Hidangan pelengkap bahagia berlimpah bermacam rasa, penulis sempat nerveus hendak mencoba yang mana akhirnya di putuskan semua dicicipi dengan ala kadarnya saja dimulai dengan mengambil satu pisang kecil diiringi salak pondoh jadah tempe, kacang garing hasil panenan dari kebun sang empunya rumah dan getuk goreng sponcake plus kipa (dibaca : kipo) yang terbuat dari tepung ketan dengan isi enten – enten itupun sudah berasa terlalu berlebihan, semua mendapat jatah untuk antri menuju pencernaan.
Sambil menumpah ruahkan rindu berbagi waktu kepada semua rekan yang hadir lebih dari 50 orang, acara lebih pada nostalgia masa lalu yang pedih, perih, sepet plus manis semua terungkap dengan indah dan penuh syukur bahkan tepatnya seakan tidak menyangka bisa dipertemukan dalam sebuah majlis perjumpaan kasipnya waktu menuai sesal akan tetapi biarlah rindu kita simpan berjamaah.

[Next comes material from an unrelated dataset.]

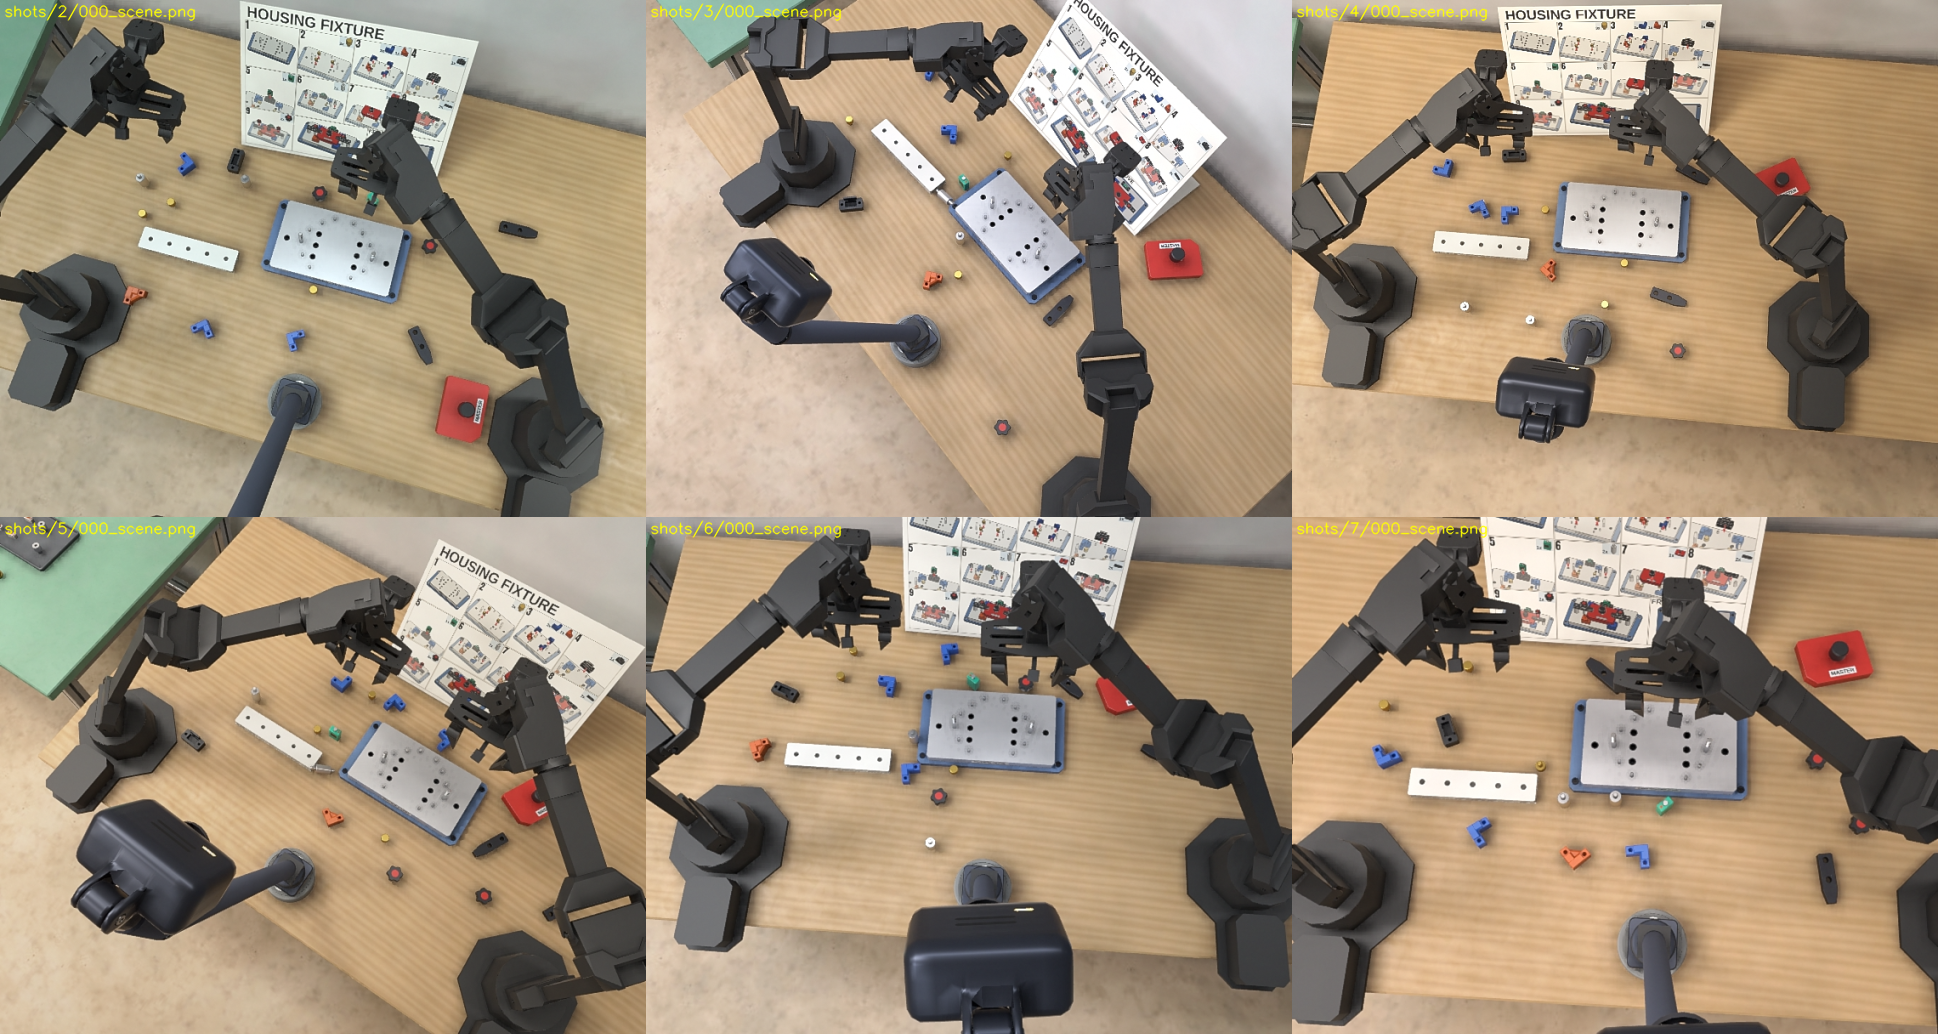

Nasi Kenduri yang dihidangkan tuan rumah untuk menjamu para hadirin seakan pencerminan jiwa yang rindu dendam, bukan hanya tampilannya yang memikat dengan tetenong / tenong yang antik, bahkan macam lauk pauk berbumbu prima, beberapa jenis yang berasa sangat istimewa :
- Nasi Toping Srundeng
Nasi dicetak bulat padat dan di letak melingkari ayam ingkung yang diletakkan ditengah dengan piring beling berwarna putih, rasa nasi sangat pulen dengan toping srundeng aura tradisional memang lekat di lidah, seakan kembali ke masa kerajaan dahulu kala (khayal . . . !)
- Ayam Ingkung
Ayam Ingkung adalah ayam utuh berbumbu opor putih gurih dan empuk, biasanya sebagai “Ubo Rampe” dimasak utuh sebagai pelengkap persembahan, di daerah Jawa – Barat dikenal dengan bakakak ayam dimasak utuh dari kepala hingga kaki, konon jika melihat riwayatnya ayam ingkung memang sengaja dimasak utuh tanpa di potong - potong untuk perlengkapan sesaji persembahan para leluhur jaman kepercayaan animisme dan dinamisme, sama dengan bakakak untuk persembahan para dewa . . . (hadheu . . . yang hadir adalah dewa dan dewi yang berkumpul di kampung Kunden, entahlah dewa dan dewi apaan)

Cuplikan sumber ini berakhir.